18. organ functional disorders in the 2nd brain (between the neck and pelvis) due to the weakening of the vagus (parasympathetic) nerves and the weakening serotonin nervous modulation on the sympathetic nervous functions – the most typical ones are: digestive , cardiovascular and liver systems; some experience the gallbladder and pancreas functional disorders too. The most visual or sensible disorder is stomach pain or digestive panic.

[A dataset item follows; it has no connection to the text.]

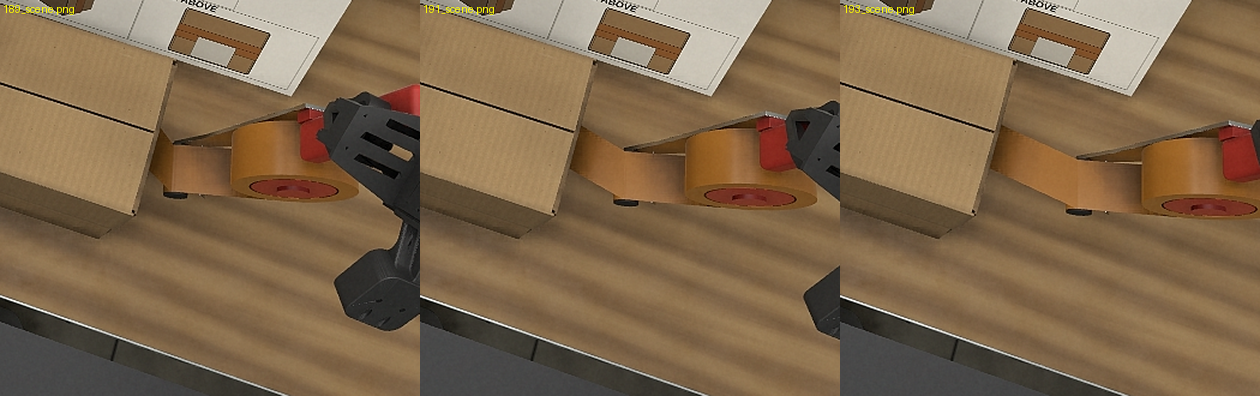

19. Excessive Sweating – the sympathetic/epinephrine nervous fires burning the entire body due to an constantly excessive dopamine/norepinephrine-epinephrine conversion in the hypothalamus and adrenal medulla.
20. Headaches or migraines – due to excessive inflammatory hormone prostaglandin E-2 release and excessive dopamine/norepinephrine-epinephrine conversion in the brain after the acetylcholine, serotonin and GABA nervous system were exhausted by excessive sex.
21. Fatigue, tiredness and exhaustion – the parasympathetic nervous recharging/healing system is out of order; the pituitary releases excessive prolactin to shut down the testicular function.
22. Muscle weakness – due to deficiency of DHEA, testosterone or DHT. This results from exhaustion of the hypothalamus-pituitary-adrenal and/or testicular axis.
23. Muscle Tremors/Twitching (pre-Parkinson’s symptoms) – due to deficiency of dopamine and acetylcholine.
24. Weak neuro-immune function and persistent inflammation – easy to get infection or catch flu or cold, sinus, allergy, or/and sore throat.
25. Kidney inflammatory pains – orgasm over-stimulates the immune complement system, resulting kidney inflammation.